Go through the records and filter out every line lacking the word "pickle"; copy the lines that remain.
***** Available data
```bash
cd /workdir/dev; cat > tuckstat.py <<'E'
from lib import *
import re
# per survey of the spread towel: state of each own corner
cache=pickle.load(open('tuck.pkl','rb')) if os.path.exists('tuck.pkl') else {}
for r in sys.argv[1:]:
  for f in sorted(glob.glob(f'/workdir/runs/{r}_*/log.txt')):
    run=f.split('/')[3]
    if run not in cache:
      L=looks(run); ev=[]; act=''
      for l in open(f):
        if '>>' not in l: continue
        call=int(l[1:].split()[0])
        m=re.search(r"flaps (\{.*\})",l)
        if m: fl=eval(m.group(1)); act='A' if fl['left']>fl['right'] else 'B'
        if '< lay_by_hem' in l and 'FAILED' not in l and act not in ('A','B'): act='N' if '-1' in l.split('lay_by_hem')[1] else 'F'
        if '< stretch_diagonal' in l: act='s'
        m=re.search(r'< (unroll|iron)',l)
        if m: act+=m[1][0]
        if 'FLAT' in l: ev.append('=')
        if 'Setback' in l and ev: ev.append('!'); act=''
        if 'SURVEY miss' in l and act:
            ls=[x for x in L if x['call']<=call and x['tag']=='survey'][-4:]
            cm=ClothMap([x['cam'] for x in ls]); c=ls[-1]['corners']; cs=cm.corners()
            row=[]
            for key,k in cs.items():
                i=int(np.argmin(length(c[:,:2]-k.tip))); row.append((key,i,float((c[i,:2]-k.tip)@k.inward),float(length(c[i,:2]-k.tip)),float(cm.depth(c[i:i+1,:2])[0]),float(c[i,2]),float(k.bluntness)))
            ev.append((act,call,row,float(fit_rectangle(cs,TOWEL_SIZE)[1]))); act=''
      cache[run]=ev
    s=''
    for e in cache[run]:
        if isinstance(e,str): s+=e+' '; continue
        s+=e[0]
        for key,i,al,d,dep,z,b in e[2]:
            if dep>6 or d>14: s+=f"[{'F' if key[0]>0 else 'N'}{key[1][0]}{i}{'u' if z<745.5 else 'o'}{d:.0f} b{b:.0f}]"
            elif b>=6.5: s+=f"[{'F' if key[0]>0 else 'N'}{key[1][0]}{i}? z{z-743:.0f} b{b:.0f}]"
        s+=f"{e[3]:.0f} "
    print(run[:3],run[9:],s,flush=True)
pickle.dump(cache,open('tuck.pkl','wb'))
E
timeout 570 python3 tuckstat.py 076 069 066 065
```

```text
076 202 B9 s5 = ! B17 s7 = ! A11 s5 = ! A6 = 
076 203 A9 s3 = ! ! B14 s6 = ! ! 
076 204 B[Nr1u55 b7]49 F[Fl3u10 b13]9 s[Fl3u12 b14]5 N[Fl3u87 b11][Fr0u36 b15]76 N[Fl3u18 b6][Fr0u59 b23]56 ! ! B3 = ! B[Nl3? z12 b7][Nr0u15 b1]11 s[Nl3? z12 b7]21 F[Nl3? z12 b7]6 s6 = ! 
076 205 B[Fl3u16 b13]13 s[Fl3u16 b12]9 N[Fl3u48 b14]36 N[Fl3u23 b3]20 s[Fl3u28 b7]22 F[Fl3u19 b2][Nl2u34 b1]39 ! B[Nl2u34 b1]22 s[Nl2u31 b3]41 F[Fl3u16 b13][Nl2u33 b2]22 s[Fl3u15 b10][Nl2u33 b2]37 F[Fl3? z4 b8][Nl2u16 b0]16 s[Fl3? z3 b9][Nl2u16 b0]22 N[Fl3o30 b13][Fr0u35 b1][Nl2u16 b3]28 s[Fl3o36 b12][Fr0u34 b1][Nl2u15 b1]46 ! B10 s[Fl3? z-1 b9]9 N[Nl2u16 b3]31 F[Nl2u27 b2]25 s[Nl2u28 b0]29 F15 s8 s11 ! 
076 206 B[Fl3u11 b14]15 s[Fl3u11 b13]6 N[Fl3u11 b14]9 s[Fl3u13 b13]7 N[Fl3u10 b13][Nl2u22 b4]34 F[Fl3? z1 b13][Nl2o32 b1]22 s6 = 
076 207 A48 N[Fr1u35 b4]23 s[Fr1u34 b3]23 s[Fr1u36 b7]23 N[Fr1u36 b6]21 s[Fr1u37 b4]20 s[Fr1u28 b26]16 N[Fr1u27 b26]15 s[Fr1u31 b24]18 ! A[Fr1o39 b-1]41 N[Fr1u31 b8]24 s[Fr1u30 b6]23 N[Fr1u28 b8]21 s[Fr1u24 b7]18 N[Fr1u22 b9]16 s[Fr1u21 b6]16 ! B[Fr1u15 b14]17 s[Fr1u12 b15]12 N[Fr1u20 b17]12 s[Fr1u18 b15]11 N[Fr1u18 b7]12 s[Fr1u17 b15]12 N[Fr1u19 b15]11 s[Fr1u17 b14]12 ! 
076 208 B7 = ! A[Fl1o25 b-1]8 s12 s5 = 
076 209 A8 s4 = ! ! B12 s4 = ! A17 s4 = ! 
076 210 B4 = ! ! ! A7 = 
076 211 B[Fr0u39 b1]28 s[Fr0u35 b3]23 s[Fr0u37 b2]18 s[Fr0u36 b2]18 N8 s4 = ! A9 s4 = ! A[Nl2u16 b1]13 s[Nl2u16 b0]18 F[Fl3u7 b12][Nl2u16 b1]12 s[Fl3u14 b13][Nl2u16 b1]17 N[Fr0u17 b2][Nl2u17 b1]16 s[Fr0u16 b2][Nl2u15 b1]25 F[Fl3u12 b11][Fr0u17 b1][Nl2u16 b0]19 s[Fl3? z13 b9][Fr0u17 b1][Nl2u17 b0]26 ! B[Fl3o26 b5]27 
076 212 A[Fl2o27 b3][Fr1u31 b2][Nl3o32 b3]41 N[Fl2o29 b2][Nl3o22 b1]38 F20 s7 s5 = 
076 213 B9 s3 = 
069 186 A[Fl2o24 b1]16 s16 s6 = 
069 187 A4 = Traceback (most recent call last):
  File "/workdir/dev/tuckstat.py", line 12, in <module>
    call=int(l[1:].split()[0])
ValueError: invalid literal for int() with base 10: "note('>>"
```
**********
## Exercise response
cache=pickle.load(open('tuck.pkl','rb')) if os.path.exists('tuck.pkl') else {}
pickle.dump(cache,open('tuck.pkl','wb'))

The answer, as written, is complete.